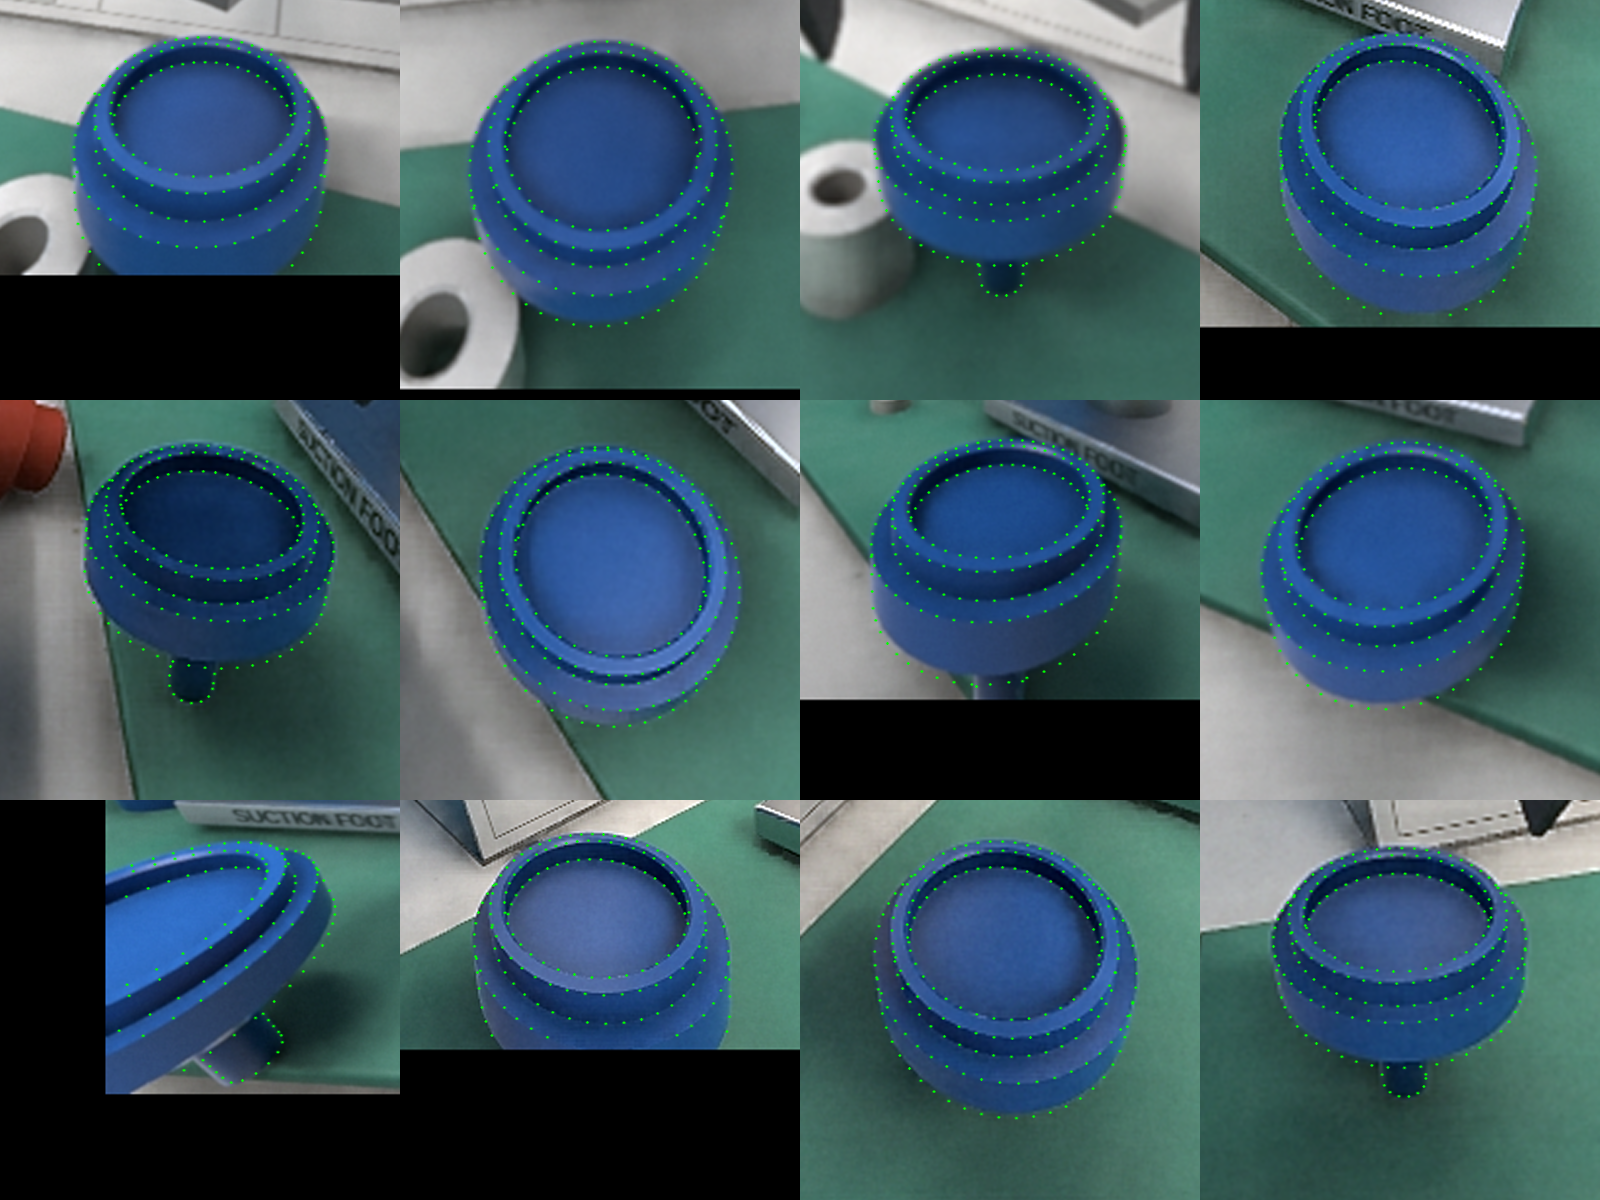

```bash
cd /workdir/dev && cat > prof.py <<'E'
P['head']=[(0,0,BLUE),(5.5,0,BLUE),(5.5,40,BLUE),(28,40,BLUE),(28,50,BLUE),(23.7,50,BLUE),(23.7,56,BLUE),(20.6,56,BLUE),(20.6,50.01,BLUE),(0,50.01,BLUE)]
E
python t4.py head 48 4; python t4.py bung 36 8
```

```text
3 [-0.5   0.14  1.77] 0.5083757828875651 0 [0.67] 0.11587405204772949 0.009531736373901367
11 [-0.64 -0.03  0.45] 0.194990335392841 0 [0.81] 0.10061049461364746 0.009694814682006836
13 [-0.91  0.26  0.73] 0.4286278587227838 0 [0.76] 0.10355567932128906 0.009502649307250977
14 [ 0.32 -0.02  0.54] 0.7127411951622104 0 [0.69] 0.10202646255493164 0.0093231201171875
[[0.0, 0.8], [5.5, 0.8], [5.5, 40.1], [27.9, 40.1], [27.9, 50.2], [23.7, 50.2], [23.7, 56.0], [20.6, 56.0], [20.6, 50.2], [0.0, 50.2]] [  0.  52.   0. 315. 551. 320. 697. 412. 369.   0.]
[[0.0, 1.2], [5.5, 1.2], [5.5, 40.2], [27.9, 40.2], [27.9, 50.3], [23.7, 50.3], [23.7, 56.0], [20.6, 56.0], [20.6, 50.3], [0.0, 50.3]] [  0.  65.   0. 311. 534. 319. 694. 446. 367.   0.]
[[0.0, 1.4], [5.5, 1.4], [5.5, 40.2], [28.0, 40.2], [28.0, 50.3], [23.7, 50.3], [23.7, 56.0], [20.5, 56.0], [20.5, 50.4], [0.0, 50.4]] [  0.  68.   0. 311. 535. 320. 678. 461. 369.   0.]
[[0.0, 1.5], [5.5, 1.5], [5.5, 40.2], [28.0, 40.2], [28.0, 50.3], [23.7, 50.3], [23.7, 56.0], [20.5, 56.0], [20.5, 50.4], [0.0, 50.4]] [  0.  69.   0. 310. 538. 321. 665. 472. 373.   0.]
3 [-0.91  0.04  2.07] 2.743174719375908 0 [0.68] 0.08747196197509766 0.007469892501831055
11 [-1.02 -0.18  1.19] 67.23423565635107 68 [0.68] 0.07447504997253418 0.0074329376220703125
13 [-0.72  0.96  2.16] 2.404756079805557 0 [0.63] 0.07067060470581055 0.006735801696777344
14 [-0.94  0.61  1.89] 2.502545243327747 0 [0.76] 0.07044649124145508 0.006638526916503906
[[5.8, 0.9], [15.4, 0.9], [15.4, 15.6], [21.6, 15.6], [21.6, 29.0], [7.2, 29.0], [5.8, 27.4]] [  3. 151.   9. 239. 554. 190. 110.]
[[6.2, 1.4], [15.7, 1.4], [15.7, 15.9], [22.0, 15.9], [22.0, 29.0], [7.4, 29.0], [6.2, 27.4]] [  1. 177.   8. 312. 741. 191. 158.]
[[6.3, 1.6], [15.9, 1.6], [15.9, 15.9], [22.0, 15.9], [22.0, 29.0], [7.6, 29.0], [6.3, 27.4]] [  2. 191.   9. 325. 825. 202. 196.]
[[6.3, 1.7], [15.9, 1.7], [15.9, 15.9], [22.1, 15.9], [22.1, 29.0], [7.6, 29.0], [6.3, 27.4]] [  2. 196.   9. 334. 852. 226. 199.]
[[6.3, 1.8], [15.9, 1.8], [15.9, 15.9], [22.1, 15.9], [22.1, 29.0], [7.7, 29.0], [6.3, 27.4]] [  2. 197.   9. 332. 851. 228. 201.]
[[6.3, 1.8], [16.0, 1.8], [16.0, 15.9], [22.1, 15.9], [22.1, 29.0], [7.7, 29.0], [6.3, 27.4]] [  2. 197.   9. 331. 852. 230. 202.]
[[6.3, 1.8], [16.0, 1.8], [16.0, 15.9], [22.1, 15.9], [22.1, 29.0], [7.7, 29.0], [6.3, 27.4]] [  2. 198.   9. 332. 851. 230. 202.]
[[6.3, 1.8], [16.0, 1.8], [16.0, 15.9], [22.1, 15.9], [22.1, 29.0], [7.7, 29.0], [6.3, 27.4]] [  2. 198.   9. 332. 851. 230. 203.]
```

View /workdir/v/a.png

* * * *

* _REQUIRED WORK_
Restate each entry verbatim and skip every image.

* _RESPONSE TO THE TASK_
```bash
cd /workdir/dev && cat > prof.py <<'E'
P['head']=[(0,0,BLUE),(5.5,0,BLUE),(5.5,40,BLUE),(28,40,BLUE),(28,50,BLUE),(23.7,50,BLUE),(23.7,56,BLUE),(20.6,56,BLUE),(20.6,50.01,BLUE),(0,50.01,BLUE)]
E
python t4.py head 48 4; python t4.py bung 36 8
```

```text
3 [-0.5   0.14  1.77] 0.5083757828875651 0 [0.67] 0.11587405204772949 0.009531736373901367
11 [-0.64 -0.03  0.45] 0.194990335392841 0 [0.81] 0.10061049461364746 0.009694814682006836
13 [-0.91  0.26  0.73] 0.4286278587227838 0 [0.76] 0.10355567932128906 0.009502649307250977
14 [ 0.32 -0.02  0.54] 0.7127411951622104 0 [0.69] 0.10202646255493164 0.0093231201171875
[[0.0, 0.8], [5.5, 0.8], [5.5, 40.1], [27.9, 40.1], [27.9, 50.2], [23.7, 50.2], [23.7, 56.0], [20.6, 56.0], [20.6, 50.2], [0.0, 50.2]] [  0.  52.   0. 315. 551. 320. 697. 412. 369.   0.]
[[0.0, 1.2], [5.5, 1.2], [5.5, 40.2], [27.9, 40.2], [27.9, 50.3], [23.7, 50.3], [23.7, 56.0], [20.6, 56.0], [20.6, 50.3], [0.0, 50.3]] [  0.  65.   0. 311. 534. 319. 694. 446. 367.   0.]
[[0.0, 1.4], [5.5, 1.4], [5.5, 40.2], [28.0, 40.2], [28.0, 50.3], [23.7, 50.3], [23.7, 56.0], [20.5, 56.0], [20.5, 50.4], [0.0, 50.4]] [  0.  68.   0. 311. 535. 320. 678. 461. 369.   0.]
[[0.0, 1.5], [5.5, 1.5], [5.5, 40.2], [28.0, 40.2], [28.0, 50.3], [23.7, 50.3], [23.7, 56.0], [20.5, 56.0], [20.5, 50.4], [0.0, 50.4]] [  0.  69.   0. 310. 538. 321. 665. 472. 373.   0.]
3 [-0.91  0.04  2.07] 2.743174719375908 0 [0.68] 0.08747196197509766 0.007469892501831055
11 [-1.02 -0.18  1.19] 67.23423565635107 68 [0.68] 0.07447504997253418 0.0074329376220703125
13 [-0.72  0.96  2.16] 2.404756079805557 0 [0.63] 0.07067060470581055 0.006735801696777344
14 [-0.94  0.61  1.89] 2.502545243327747 0 [0.76] 0.07044649124145508 0.006638526916503906
[[5.8, 0.9], [15.4, 0.9], [15.4, 15.6], [21.6, 15.6], [21.6, 29.0], [7.2, 29.0], [5.8, 27.4]] [  3. 151.   9. 239. 554. 190. 110.]
[[6.2, 1.4], [15.7, 1.4], [15.7, 15.9], [22.0, 15.9], [22.0, 29.0], [7.4, 29.0], [6.2, 27.4]] [  1. 177.   8. 312. 741. 191. 158.]
[[6.3, 1.6], [15.9, 1.6], [15.9, 15.9], [22.0, 15.9], [22.0, 29.0], [7.6, 29.0], [6.3, 27.4]] [  2. 191.   9. 325. 825. 202. 196.]
[[6.3, 1.7], [15.9, 1.7], [15.9, 15.9], [22.1, 15.9], [22.1, 29.0], [7.6, 29.0], [6.3, 27.4]] [  2. 196.   9. 334. 852. 226. 199.]
[[6.3, 1.8], [15.9, 1.8], [15.9, 15.9], [22.1, 15.9], [22.1, 29.0], [7.7, 29.0], [6.3, 27.4]] [  2. 197.   9. 332. 851. 228. 201.]
[[6.3, 1.8], [16.0, 1.8], [16.0, 15.9], [22.1, 15.9], [22.1, 29.0], [7.7, 29.0], [6.3, 27.4]] [  2. 197.   9. 331. 852. 230. 202.]
[[6.3, 1.8], [16.0, 1.8], [16.0, 15.9], [22.1, 15.9], [22.1, 29.0], [7.7, 29.0], [6.3, 27.4]] [  2. 198.   9. 332. 851. 230. 202.]
[[6.3, 1.8], [16.0, 1.8], [16.0, 15.9], [22.1, 15.9], [22.1, 29.0], [7.7, 29.0], [6.3, 27.4]] [  2. 198.   9. 332. 851. 230. 203.]
```

View /workdir/v/a.png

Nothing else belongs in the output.